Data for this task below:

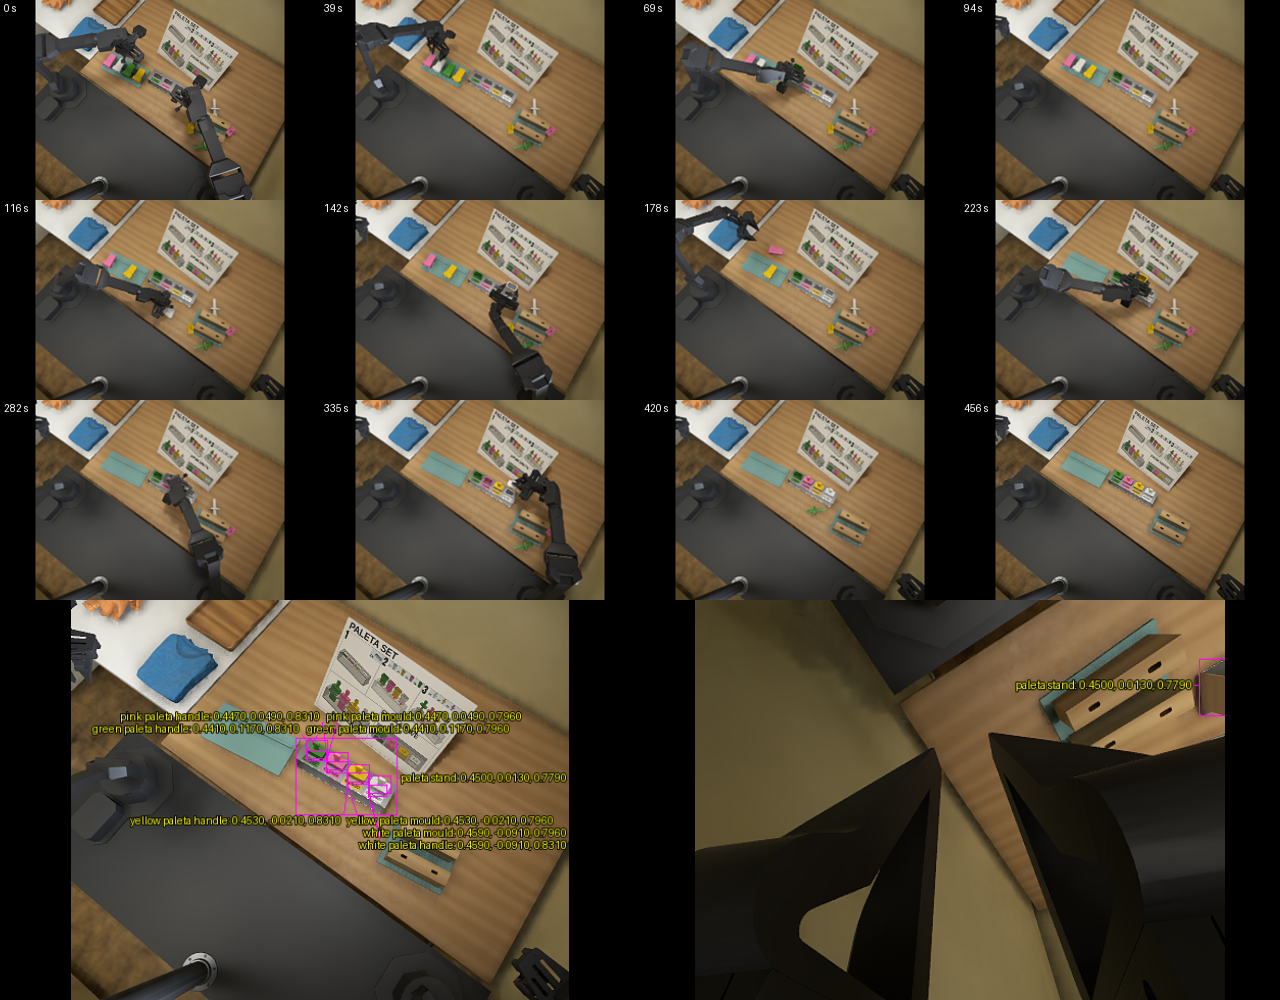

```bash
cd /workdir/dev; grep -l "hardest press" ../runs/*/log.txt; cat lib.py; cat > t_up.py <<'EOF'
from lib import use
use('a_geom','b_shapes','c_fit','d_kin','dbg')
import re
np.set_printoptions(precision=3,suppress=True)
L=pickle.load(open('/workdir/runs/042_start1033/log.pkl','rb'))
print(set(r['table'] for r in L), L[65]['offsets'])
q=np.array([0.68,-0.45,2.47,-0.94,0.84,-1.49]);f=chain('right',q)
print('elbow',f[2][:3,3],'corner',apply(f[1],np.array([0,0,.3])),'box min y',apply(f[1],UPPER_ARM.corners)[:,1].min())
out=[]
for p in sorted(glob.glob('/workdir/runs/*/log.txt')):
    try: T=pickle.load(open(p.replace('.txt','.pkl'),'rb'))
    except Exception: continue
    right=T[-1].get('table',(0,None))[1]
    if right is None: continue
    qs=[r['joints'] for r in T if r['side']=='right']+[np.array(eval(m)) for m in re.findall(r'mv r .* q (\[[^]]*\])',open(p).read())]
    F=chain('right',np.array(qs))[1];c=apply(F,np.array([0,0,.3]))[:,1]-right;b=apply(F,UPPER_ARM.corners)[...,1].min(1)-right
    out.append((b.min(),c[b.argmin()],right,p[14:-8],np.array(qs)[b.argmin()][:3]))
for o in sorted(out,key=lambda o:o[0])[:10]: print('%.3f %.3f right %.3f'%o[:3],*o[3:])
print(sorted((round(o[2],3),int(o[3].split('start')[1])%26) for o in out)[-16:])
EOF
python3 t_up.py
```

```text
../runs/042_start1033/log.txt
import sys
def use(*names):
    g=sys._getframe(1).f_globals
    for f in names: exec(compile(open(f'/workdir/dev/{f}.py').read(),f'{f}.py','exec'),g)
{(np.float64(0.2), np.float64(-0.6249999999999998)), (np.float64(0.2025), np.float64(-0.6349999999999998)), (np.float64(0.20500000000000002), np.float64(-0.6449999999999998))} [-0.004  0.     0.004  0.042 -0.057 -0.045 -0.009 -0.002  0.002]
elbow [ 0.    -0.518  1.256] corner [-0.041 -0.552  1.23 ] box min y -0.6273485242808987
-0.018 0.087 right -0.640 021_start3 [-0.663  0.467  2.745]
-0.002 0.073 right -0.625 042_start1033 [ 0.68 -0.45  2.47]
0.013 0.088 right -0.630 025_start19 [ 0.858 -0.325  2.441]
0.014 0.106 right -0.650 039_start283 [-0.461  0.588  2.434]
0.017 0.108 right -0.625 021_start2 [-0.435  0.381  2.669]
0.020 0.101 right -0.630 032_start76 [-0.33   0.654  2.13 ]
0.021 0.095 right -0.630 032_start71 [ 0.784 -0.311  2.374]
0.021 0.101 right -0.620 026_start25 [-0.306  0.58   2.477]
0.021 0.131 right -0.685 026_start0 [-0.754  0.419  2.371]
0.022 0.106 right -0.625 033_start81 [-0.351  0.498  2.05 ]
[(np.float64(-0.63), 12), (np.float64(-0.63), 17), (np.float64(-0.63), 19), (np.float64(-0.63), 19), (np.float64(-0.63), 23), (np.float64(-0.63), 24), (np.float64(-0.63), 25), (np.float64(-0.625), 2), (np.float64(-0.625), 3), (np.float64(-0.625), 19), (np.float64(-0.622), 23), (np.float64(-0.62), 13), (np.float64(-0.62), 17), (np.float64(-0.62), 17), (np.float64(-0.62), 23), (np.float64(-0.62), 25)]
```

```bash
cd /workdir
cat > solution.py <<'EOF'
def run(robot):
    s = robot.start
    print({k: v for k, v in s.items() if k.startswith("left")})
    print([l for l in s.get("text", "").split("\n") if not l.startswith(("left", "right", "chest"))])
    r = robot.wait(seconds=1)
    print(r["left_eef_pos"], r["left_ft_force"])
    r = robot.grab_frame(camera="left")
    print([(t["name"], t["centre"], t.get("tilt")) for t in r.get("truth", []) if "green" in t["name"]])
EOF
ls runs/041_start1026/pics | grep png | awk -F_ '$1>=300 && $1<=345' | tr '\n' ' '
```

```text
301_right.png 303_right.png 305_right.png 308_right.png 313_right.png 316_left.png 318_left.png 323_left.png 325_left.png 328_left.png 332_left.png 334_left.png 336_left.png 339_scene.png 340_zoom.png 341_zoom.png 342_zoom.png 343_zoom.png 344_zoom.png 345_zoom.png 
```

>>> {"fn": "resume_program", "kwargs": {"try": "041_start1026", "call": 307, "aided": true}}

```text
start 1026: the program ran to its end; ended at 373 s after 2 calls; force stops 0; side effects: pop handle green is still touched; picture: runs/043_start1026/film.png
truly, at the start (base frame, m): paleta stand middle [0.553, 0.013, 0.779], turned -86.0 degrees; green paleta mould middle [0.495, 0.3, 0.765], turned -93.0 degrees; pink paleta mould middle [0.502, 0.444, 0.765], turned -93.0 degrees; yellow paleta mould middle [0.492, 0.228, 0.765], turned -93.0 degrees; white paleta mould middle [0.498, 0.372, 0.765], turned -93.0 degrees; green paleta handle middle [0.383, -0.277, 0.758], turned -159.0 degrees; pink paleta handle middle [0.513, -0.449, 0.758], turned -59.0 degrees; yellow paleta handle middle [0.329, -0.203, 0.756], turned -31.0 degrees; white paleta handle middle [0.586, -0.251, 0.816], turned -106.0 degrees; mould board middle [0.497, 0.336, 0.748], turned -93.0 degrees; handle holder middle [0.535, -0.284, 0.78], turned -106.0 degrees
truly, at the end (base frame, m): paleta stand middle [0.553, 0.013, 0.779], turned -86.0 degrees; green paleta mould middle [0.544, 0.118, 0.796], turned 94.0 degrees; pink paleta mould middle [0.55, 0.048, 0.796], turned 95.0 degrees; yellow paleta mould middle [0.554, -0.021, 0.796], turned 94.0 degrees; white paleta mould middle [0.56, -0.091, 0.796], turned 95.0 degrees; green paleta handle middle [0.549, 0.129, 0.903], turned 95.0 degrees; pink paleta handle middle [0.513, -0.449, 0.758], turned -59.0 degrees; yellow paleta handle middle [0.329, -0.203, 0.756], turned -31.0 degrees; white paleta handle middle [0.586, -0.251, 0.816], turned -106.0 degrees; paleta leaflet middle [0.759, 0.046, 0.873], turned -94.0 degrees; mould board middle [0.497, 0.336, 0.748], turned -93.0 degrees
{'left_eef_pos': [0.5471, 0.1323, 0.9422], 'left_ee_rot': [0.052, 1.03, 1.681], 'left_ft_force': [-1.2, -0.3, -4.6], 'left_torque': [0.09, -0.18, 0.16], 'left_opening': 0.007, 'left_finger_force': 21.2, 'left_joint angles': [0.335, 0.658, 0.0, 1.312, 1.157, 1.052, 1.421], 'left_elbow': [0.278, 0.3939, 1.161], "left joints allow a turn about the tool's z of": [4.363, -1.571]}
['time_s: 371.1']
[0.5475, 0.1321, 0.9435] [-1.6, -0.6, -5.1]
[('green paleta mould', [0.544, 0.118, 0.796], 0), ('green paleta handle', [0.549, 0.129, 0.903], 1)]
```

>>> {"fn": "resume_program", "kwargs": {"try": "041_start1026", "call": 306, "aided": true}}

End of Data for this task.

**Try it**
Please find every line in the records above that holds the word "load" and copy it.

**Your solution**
L=pickle.load(open('/workdir/runs/042_start1033/log.pkl','rb'))
    try: T=pickle.load(open(p.replace('.txt','.pkl'),'rb'))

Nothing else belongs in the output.